Um representante comercial identificado como José Maria Batista, de 39 anos, morreu na noite desta segunda-feira(25), em um acidente no KM 219, da BR-316, entre as cidades de Inhuma e Valença. O corpo da vítima ficou no acostamento até a chegada do Instituto Médico Legal (IML) na manhã desta terça(26), quase 10 horas após o acidente. 

De acordo com informações da Polícia Rodoviária Federal (PRF), houve uma colisão frontal envolvendo o carro conduzido por José, modelo Prisma, e uma carreta, conduzido por um homem de 36 anos que saiu ileso.

"Os policiais que estiveram no local no local do acidente verificaram, preliminarmente, através de testemunhas e do condutor da carreta que o veículo de passeio invadiu inadvertidamente a faixa contrária vindo a colidir com o veículo de carga", informou a PRF. 

José era representante da marca Eudora, e seguia sozinho no carro quando sofreu o acidente. O corpo do representante ficou preso às ferragens. O Corpo de Bombeiros e a Polícia Rodoviária Federal foram acionados para fazer a remoção.

Fotos: Divulgação PRF

De acordo com com a PRF, a Polícia Civil e o IML foram acionados para os procedimentos necessários,  porém a Perícia Criminal e o IML chegaram ao local somente nesta terça, por volta de 08h10. Durante todo o período houve interdição de uma das faixas da pista, porém não foram registrados congestionamentos.

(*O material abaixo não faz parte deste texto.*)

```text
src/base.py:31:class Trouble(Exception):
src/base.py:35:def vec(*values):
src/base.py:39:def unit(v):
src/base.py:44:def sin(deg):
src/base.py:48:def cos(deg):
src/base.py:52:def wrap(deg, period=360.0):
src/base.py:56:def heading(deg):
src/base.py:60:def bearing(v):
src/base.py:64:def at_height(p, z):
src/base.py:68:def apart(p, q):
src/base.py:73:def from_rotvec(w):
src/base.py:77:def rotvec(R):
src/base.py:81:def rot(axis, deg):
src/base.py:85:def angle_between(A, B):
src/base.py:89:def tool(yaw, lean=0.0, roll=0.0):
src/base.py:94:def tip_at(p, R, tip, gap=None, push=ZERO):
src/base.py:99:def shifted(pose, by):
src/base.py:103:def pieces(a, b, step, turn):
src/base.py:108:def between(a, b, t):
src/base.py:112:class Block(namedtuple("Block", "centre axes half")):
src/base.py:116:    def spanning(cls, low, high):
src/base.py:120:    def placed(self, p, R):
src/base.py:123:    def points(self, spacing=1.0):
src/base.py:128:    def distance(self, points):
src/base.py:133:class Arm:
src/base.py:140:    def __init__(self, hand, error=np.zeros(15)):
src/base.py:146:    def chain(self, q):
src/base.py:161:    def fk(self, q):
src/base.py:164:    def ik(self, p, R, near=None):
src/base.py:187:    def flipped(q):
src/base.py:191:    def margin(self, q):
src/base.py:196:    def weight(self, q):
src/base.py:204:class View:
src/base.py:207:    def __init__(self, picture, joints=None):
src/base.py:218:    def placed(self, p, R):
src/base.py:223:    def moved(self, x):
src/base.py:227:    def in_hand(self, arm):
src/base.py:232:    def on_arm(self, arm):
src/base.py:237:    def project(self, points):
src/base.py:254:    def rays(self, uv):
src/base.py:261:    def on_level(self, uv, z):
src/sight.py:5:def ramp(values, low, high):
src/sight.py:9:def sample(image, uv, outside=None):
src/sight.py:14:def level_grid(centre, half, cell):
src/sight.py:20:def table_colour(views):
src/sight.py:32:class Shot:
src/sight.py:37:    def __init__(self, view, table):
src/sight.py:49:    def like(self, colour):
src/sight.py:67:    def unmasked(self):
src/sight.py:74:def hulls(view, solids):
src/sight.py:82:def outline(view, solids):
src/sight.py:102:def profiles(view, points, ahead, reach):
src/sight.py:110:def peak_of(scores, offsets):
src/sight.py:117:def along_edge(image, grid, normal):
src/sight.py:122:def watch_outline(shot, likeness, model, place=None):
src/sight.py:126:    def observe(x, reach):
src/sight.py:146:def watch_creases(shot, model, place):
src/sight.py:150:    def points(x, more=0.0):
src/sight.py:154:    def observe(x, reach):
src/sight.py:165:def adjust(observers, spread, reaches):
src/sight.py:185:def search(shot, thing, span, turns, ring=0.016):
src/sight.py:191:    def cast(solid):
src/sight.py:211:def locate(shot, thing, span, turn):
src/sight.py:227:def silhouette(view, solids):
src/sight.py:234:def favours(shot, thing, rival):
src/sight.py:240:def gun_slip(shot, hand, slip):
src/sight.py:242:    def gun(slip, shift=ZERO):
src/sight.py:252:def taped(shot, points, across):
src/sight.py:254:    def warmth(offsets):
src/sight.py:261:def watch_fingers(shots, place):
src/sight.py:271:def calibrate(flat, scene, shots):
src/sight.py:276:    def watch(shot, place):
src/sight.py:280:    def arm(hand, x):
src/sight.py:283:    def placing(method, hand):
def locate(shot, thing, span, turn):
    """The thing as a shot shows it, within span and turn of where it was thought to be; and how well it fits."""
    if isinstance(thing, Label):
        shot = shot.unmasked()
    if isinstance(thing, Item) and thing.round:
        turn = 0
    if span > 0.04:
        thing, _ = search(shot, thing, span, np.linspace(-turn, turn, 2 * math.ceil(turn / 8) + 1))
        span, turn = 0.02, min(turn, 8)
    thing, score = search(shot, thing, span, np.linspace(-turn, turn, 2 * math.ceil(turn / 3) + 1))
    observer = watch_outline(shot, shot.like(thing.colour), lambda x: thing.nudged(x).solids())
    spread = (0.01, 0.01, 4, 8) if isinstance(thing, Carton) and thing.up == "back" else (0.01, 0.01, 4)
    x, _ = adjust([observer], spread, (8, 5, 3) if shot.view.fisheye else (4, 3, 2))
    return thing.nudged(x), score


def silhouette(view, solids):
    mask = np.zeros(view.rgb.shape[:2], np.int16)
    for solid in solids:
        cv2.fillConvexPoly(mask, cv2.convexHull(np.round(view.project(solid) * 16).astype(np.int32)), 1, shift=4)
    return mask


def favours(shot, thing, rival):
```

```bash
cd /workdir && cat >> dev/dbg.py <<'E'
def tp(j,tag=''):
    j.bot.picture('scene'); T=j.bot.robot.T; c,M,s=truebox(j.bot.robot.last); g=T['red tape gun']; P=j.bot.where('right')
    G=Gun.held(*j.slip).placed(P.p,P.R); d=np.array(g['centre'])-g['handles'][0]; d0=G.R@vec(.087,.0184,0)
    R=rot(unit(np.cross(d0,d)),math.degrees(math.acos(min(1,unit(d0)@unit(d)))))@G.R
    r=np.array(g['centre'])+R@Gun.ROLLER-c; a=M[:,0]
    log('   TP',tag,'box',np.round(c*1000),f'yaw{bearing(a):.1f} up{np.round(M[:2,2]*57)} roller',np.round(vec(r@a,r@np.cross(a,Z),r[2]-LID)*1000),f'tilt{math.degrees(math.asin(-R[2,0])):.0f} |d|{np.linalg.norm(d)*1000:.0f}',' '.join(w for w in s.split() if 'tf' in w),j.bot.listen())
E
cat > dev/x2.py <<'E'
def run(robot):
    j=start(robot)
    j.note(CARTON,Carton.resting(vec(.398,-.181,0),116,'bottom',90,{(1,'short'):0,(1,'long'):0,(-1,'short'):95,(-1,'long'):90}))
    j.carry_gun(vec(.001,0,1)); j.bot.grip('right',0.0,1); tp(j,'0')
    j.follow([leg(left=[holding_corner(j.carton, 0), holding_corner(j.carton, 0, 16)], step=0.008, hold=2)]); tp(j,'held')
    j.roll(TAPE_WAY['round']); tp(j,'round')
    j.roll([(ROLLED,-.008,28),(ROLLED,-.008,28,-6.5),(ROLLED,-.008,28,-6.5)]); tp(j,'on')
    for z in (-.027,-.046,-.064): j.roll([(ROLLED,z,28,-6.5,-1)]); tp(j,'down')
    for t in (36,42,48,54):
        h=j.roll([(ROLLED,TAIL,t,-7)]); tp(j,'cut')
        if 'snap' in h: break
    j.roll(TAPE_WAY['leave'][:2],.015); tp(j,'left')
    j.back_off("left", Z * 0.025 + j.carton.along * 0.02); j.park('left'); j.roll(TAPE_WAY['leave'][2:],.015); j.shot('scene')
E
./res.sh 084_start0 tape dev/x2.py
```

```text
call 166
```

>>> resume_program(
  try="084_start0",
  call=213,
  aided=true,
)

O diretor do Departamento de Polícia Técnico-Científica do Piauí, médico legista Antônio Nunes, esclarece que o setor recebeu a requisição para atendimento da ocorrência às 6h. A equipe da Perícia Criminal e do Instituto de Medicina Legal chegaram ao local às 8h. 

“O delegado requisitou a perícia ligando para a técnica Andressa (coordenadora do núcleo macrorregional da Polícia Técnico-Cientifica de Picos) às 6 horas. Após a requisição, que gera o impulso inicial para a perícia se deslocar, a perícia criminal e o IML se deslocaram juntos e foram até local chegando às 8h. Fizeram os procedimentos. O corpo foi levado para Floriano para ser periciado e liberado”. 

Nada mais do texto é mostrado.